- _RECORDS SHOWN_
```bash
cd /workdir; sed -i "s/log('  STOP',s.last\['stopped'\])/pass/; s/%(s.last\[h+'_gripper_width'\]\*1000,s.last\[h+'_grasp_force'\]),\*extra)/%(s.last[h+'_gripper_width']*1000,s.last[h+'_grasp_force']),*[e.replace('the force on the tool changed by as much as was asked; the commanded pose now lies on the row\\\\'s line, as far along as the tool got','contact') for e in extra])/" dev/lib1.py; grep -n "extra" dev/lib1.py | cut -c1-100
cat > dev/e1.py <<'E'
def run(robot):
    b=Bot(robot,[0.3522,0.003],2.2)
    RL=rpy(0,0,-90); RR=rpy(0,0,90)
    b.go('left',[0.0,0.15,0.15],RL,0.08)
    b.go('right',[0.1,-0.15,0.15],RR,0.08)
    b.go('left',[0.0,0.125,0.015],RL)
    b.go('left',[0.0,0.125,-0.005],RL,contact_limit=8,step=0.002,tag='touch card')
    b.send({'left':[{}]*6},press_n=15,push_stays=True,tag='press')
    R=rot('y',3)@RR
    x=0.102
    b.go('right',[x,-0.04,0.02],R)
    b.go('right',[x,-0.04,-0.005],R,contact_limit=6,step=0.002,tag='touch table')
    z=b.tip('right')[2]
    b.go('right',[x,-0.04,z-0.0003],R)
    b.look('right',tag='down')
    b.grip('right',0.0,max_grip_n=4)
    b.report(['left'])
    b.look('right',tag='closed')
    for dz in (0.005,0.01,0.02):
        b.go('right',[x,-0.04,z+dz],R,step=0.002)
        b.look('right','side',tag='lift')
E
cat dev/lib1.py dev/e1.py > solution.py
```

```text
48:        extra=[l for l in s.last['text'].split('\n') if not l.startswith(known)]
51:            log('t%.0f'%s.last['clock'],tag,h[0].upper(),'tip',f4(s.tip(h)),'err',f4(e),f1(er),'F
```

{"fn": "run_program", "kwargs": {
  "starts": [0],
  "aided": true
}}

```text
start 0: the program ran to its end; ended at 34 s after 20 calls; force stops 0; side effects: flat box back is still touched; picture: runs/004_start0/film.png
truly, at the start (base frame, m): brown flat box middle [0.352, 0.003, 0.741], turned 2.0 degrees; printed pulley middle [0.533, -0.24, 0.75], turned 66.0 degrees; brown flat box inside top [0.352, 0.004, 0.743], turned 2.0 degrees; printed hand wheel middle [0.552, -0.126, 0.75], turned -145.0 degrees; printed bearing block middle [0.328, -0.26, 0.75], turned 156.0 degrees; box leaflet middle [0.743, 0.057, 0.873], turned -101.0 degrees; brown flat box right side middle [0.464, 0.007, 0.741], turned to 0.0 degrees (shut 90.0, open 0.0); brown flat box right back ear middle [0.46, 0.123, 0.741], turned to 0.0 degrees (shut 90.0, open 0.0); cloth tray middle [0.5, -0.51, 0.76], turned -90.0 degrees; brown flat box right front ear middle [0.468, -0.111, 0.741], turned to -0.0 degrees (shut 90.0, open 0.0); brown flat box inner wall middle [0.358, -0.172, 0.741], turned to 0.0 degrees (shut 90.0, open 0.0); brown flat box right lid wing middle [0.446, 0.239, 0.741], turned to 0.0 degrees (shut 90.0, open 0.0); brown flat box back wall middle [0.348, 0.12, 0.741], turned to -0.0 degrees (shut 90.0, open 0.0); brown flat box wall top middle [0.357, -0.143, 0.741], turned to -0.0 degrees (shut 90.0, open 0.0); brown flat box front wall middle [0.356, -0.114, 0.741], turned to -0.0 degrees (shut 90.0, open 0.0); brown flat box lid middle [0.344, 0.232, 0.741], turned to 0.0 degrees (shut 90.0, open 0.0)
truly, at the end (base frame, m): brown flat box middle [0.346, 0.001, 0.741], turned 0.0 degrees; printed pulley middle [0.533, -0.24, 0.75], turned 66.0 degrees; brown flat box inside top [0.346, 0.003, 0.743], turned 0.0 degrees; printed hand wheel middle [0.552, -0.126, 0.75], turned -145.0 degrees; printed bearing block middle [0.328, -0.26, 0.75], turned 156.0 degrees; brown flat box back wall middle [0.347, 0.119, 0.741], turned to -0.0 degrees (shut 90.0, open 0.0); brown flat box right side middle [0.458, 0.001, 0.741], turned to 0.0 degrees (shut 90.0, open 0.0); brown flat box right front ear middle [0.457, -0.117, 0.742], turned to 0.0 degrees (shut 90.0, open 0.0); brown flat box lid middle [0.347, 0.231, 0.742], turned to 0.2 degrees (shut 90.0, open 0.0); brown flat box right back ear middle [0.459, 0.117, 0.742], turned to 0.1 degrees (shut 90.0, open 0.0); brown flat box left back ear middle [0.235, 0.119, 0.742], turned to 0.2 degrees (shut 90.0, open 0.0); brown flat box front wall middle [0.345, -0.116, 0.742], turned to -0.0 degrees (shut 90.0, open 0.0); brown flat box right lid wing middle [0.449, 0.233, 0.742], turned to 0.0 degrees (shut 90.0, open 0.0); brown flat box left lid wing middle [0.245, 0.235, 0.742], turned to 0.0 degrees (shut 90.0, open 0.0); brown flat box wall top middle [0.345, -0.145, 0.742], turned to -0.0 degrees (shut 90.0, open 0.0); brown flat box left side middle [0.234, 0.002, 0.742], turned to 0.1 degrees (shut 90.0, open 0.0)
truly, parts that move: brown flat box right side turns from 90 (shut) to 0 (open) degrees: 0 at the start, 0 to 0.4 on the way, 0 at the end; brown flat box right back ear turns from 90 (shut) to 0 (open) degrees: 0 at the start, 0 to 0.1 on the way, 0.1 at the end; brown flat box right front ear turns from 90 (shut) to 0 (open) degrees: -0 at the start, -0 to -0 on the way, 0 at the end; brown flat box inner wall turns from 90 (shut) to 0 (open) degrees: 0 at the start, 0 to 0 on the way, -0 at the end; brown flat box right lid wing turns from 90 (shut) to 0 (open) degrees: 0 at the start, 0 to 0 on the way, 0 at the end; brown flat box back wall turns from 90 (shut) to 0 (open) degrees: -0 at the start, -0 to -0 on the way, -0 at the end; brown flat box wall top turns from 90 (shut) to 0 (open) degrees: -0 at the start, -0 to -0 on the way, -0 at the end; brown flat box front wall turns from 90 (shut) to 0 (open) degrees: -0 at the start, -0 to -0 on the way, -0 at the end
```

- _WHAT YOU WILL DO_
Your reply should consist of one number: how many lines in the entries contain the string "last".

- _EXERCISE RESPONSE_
3